Five e-mails came. Then, as suddenly as they began, the e-mails stopped.
That’s all. That’s all I have. Only those e-mails, my memories like a filmstrip burned black at the center, and her silence. No archive from a trial I can search, no thousands of pages to pore over, and no answers. Because in addition to whatever else is true about my grandfather, there is also this: He got away with it.
*
The walls in the prison visiting room where Lorilei meets with Ricky must be gray paint—nothing that would show dirt as easily as white—over large bricks and shine-rimmed with the faint stink of bleach. I see an old soda machine sitting in the far corner, its light emitting a barely audible hum. The chairs are plastic molded primary colors, red and blue and yellow, somebody’s idea of cheer but a little too small. She comes in the morning, but inside the room’s cast of gray it could as easily be night. The guard shows her to a small round table where she sits and folds her hands in her lap, so she can’t fidget too much. The door in the corner has a small rectangle of glass. Every few minutes she glances up at it, checking. The next time she tries to make herself wait longer. But then she checks again.
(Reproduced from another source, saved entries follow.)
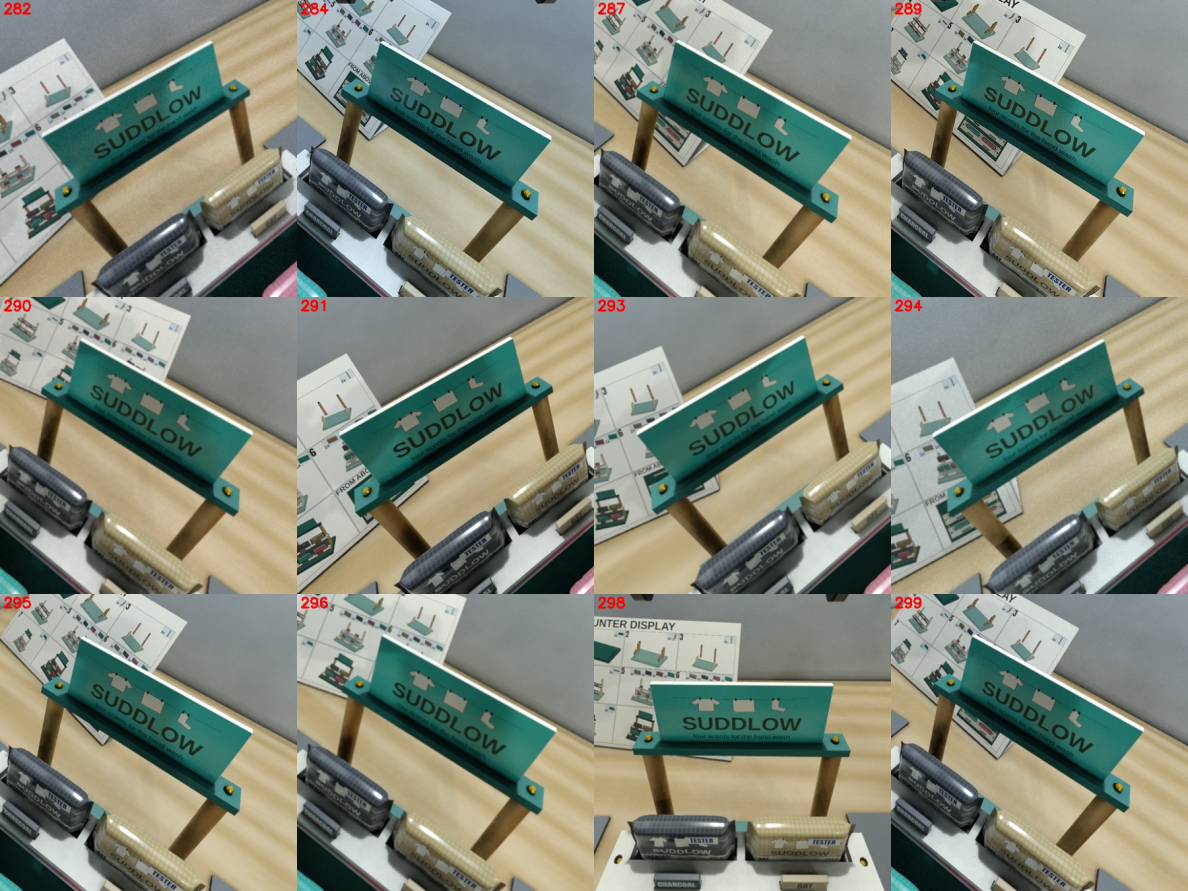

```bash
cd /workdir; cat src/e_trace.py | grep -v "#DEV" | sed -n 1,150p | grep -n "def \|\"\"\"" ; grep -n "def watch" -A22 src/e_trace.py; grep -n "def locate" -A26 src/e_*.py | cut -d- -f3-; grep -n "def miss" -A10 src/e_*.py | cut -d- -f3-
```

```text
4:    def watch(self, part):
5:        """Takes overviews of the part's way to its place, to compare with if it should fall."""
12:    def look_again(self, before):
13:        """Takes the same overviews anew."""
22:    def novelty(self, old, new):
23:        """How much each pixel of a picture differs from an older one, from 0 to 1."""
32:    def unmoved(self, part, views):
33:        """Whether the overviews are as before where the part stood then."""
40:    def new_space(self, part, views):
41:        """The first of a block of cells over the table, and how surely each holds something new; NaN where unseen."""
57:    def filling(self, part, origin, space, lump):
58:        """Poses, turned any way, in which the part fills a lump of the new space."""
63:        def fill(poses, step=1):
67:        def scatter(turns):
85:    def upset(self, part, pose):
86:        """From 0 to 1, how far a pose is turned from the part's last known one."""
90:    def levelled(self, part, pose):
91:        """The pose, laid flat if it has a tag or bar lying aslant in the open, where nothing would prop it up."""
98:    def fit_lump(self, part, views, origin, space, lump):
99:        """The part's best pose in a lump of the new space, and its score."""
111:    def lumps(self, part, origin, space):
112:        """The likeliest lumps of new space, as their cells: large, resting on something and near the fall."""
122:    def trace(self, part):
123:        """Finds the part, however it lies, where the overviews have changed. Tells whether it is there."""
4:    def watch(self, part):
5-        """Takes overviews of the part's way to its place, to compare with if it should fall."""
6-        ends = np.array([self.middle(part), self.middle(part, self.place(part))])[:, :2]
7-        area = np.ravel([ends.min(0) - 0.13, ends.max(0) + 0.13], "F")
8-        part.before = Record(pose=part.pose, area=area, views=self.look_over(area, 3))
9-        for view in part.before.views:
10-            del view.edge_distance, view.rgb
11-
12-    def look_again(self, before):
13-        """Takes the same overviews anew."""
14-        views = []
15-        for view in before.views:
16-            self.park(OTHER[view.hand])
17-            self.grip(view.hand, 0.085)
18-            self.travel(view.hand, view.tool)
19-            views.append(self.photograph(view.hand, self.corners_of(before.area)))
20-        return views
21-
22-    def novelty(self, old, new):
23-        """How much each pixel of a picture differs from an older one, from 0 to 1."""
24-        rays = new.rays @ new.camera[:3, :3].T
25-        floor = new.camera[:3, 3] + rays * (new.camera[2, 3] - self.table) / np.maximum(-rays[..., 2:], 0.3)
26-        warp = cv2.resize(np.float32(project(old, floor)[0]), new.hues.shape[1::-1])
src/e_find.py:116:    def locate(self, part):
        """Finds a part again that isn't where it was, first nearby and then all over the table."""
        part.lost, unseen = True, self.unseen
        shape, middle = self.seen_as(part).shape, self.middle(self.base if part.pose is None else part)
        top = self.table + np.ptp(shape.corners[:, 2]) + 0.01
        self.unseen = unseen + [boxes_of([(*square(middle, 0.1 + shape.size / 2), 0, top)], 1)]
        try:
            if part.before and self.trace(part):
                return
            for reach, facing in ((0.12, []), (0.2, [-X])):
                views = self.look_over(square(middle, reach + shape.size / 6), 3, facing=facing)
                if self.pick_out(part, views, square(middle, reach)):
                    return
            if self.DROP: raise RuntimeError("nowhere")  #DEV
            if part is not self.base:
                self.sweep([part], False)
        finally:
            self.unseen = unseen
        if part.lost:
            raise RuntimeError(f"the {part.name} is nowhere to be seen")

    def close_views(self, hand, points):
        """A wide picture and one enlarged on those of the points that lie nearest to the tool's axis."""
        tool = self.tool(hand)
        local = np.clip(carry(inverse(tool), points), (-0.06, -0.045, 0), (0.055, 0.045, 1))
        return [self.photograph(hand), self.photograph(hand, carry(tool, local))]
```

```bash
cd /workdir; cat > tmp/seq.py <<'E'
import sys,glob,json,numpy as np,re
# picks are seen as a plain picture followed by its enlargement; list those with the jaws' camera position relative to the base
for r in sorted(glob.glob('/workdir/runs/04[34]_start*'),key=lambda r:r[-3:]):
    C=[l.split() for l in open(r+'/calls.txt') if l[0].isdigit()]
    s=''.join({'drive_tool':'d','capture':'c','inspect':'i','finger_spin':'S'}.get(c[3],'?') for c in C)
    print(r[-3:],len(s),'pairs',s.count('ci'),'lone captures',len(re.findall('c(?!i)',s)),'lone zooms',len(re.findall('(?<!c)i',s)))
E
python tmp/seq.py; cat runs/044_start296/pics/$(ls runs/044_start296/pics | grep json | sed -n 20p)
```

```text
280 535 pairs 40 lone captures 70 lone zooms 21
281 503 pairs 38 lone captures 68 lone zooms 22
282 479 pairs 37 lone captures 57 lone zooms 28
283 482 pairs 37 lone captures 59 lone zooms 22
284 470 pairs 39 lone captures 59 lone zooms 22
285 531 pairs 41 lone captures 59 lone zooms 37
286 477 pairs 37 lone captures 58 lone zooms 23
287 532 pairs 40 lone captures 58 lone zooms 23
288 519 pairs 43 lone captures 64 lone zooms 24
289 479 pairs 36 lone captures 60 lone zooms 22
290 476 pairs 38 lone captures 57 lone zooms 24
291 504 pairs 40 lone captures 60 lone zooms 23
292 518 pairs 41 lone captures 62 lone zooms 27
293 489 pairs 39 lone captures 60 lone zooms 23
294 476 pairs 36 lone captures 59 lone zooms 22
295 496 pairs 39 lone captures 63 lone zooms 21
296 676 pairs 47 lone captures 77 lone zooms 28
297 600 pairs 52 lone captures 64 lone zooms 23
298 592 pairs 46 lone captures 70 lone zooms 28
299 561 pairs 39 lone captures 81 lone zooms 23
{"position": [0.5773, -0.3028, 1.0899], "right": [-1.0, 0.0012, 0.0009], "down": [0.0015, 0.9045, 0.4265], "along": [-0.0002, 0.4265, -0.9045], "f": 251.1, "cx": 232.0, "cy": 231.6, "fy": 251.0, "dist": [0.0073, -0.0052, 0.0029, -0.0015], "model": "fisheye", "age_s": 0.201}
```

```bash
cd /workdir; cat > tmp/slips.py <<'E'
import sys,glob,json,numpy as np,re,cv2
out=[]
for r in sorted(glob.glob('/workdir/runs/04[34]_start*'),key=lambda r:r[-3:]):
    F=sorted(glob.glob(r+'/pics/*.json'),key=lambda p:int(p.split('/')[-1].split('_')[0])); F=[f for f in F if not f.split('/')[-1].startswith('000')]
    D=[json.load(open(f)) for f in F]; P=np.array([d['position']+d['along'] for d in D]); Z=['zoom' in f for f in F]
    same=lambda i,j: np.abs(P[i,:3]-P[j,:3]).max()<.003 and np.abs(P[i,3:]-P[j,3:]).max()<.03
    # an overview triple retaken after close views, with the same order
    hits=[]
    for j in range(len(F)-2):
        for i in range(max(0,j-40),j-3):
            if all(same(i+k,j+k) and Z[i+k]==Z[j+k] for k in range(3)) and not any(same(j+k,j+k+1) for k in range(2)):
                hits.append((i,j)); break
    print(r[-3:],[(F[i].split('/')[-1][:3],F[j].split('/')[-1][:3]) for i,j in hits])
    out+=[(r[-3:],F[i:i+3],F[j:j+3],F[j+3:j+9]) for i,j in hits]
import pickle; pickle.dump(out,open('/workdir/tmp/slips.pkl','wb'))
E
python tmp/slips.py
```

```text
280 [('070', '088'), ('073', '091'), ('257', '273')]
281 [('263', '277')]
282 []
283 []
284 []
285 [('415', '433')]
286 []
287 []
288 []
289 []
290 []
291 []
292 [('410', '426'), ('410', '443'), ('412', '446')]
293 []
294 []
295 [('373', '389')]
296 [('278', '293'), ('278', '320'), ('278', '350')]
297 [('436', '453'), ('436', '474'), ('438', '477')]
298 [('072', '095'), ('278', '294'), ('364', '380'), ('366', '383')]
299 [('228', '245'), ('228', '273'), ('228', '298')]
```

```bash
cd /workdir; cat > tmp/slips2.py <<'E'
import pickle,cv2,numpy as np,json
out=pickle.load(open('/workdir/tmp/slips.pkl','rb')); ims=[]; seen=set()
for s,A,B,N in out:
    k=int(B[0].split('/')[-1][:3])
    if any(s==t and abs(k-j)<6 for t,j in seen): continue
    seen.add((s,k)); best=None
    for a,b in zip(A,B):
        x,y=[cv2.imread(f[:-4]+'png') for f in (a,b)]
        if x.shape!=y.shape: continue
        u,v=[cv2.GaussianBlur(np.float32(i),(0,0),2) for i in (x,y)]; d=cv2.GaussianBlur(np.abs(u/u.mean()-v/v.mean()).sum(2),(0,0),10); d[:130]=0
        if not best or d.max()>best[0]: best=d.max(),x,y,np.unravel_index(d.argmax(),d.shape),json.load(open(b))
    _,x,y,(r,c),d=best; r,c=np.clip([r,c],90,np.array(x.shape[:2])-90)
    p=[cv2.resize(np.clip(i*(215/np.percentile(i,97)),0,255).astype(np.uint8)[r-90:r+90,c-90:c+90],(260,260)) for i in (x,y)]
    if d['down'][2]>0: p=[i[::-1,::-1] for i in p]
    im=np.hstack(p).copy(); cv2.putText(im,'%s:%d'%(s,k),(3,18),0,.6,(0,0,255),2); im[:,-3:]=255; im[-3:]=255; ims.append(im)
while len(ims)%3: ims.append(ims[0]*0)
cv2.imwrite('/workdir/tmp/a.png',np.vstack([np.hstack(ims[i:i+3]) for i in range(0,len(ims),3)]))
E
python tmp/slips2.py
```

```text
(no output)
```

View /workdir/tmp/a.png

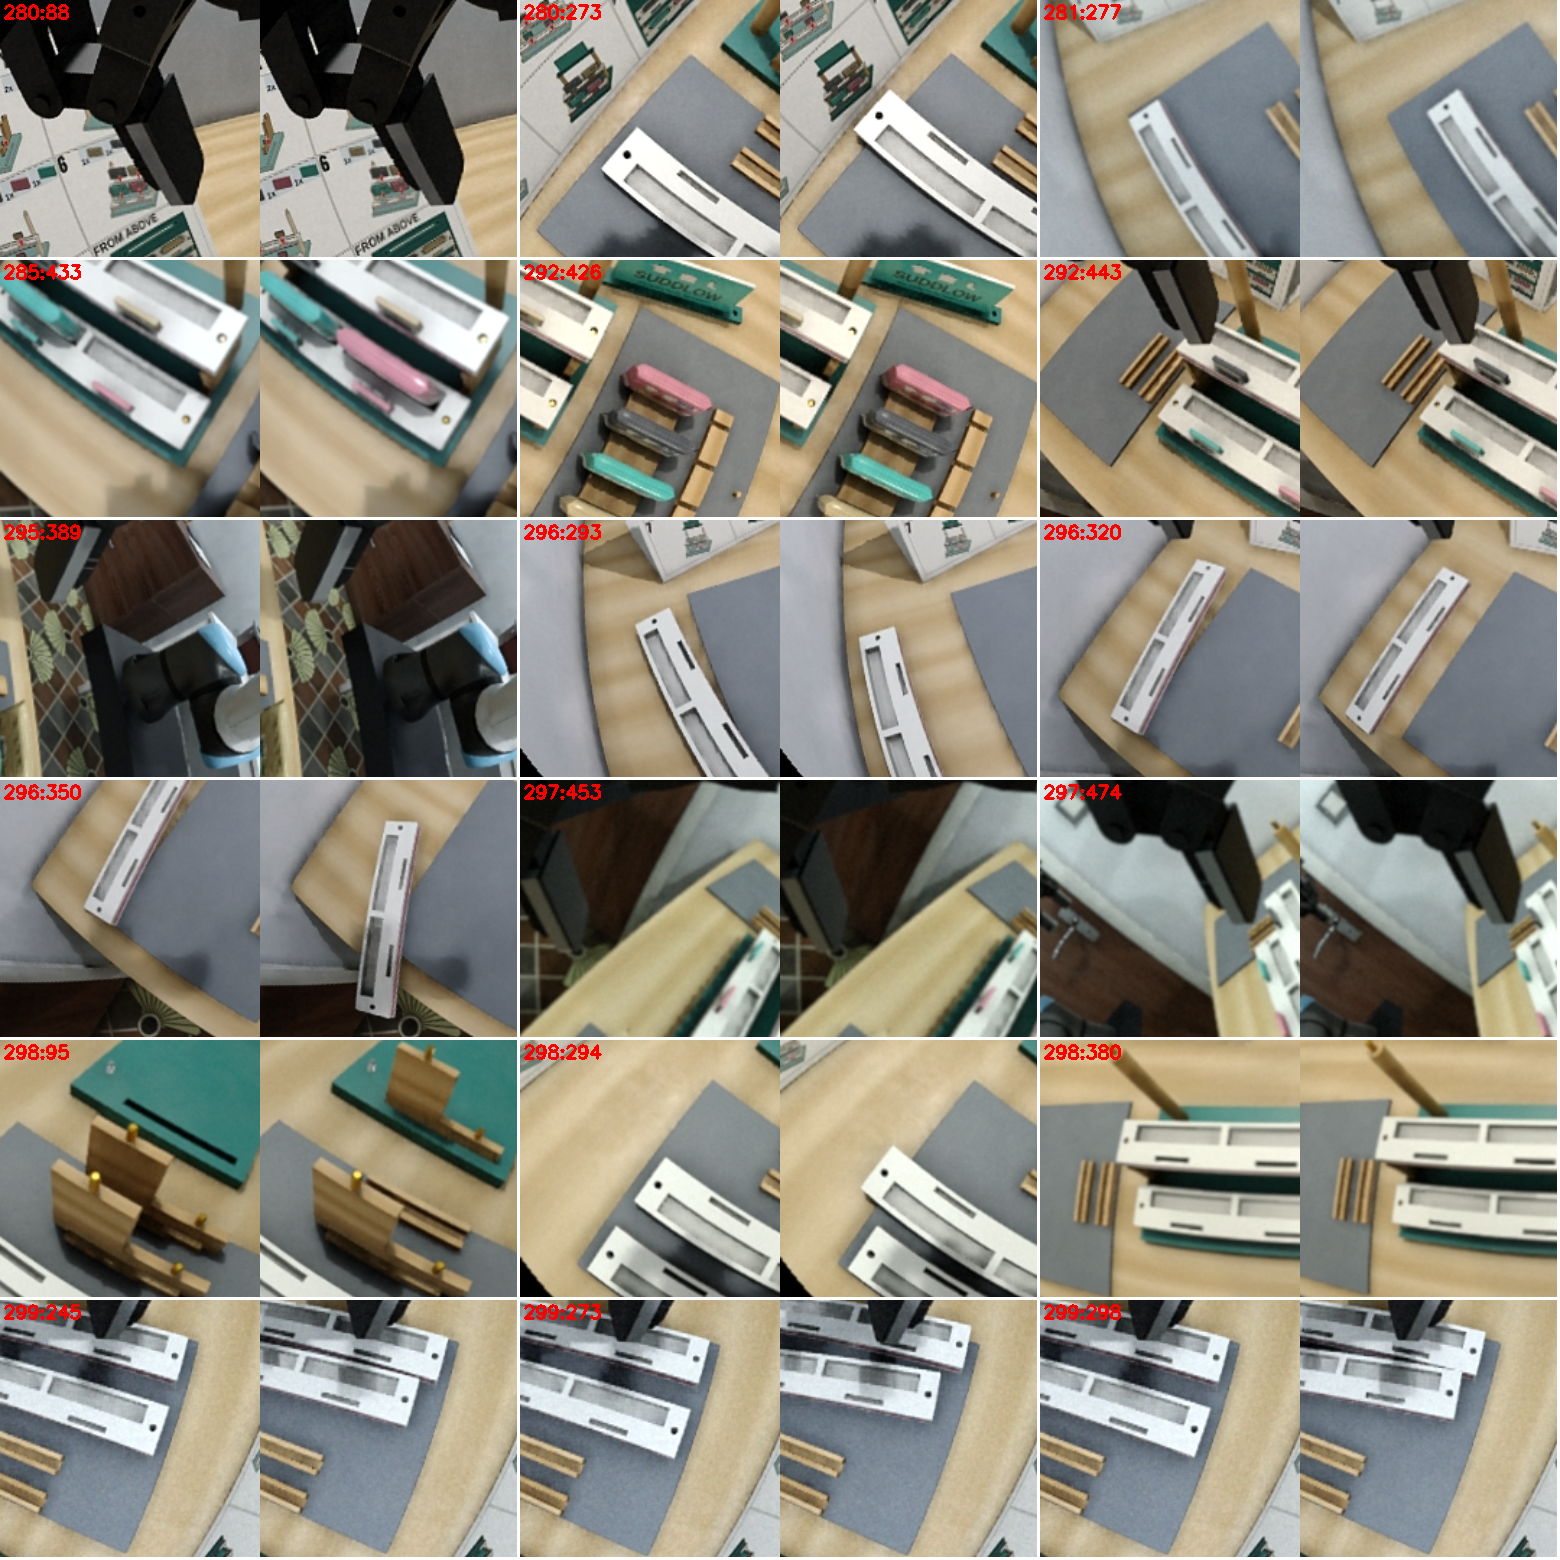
She recognizes the back of his head first. Brush-bristled hair cut short, the orange rim of a jumpsuit at his neck. It should just look like the back of any prisoner’s head, she shouldn’t be able to recognize him, but she does.
He turns, and yes, it’s him. Those eyes. The thick glasses. The door opens and he shuffles through it without looking at her. He puts his hands out and the guard unlocks his cuffs.